Logistics Marketplace | Ranking Optimization
Enhanced fairness and efficiency through an ML-driven ranking solution.
Problem
A leading logistics marketplace relied on a rule-based heuristic to rank moving service providers.
The formula had grown complex and opaque, often suppressing high-quality providers and depressing click-through rates.
The open mandate was to apply ML/AI to lift CTR and deliver a revenue uplift target of 5%.
Approach
We analyzed 10 years of activity and selected 4 post-pandemic years to reflect current behavior.
Provider operations data and customer feedback were unified from three sources into a single training dataset.
Two complementary ranking families were pursued in parallel: a deep-learning model and a gradient-boosting ranking model.
With the client in the loop, we iterated more than seven versions of each and benchmarked them against the heuristic baseline.
Solution
- Production-ready ranking service exposing a consistent API for search results.
- Feature management via a managed feature store and a cloud data warehouse to keep offline/online parity.
- Containerized model serving with workflow orchestration for training, evaluation, and rollout.
- Continuous evaluation pipeline with A/B testing hooks and automated regression checks.

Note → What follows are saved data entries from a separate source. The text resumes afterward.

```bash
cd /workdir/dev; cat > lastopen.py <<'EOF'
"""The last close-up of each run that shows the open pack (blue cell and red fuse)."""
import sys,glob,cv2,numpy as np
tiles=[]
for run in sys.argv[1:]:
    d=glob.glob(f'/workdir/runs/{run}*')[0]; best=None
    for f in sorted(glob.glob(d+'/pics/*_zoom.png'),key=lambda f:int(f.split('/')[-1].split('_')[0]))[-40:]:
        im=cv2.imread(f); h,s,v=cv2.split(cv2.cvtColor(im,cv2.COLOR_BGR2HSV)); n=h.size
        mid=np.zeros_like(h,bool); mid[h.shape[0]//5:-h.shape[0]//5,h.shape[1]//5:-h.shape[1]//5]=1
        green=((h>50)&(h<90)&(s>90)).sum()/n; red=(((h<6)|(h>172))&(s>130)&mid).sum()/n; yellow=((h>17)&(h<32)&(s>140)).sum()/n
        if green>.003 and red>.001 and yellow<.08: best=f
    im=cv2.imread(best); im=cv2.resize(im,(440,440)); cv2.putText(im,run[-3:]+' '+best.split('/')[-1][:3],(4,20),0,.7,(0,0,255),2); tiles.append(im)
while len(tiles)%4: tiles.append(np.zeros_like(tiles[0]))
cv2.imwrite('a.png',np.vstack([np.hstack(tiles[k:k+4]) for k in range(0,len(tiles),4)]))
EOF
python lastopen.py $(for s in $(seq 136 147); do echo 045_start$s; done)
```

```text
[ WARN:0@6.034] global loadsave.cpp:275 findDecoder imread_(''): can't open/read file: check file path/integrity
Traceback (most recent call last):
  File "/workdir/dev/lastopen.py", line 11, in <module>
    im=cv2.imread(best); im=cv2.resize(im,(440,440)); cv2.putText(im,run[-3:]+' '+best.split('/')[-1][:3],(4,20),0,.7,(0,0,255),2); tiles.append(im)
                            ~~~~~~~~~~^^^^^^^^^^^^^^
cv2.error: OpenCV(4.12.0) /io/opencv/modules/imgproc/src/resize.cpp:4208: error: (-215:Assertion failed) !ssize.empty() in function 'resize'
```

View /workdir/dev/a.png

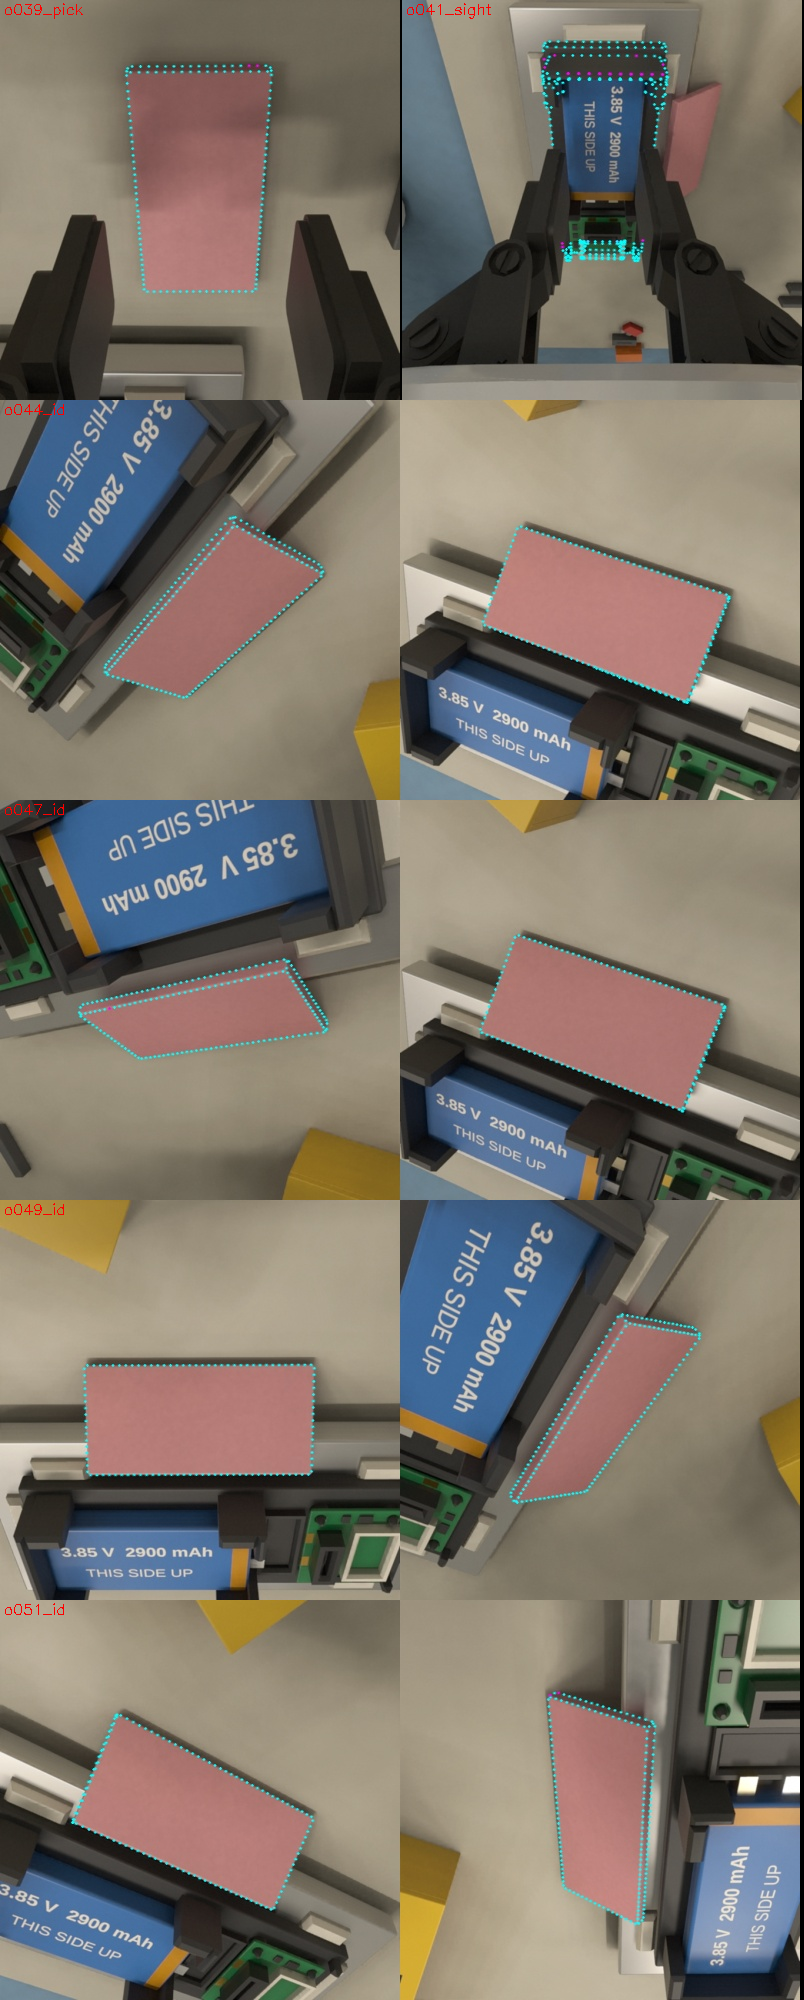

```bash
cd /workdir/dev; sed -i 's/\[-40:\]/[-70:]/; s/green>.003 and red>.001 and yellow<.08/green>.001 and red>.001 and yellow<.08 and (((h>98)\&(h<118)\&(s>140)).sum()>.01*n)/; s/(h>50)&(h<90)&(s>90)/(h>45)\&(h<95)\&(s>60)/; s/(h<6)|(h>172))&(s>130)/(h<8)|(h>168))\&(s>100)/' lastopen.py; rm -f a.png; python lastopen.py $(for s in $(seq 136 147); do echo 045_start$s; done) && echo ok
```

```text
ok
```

- Centralized logging, metrics, and alerting for reliability and rapid troubleshooting.
Impact
- Higher CTR versus the heuristic baseline in controlled online tests.
- Revenue uplift trending toward the 5% target, driven by better provider–customer matches.
- Improved marketplace fairness by ensuring consistently high-performing providers ranked prominently,
while also giving new service providers a fair opportunity to gain visibility and customer trust.
- The success of this engagement led to additional projects, including ML models to
predict the number of workers and job hours required based on job details,
further improving operational efficiency and planning.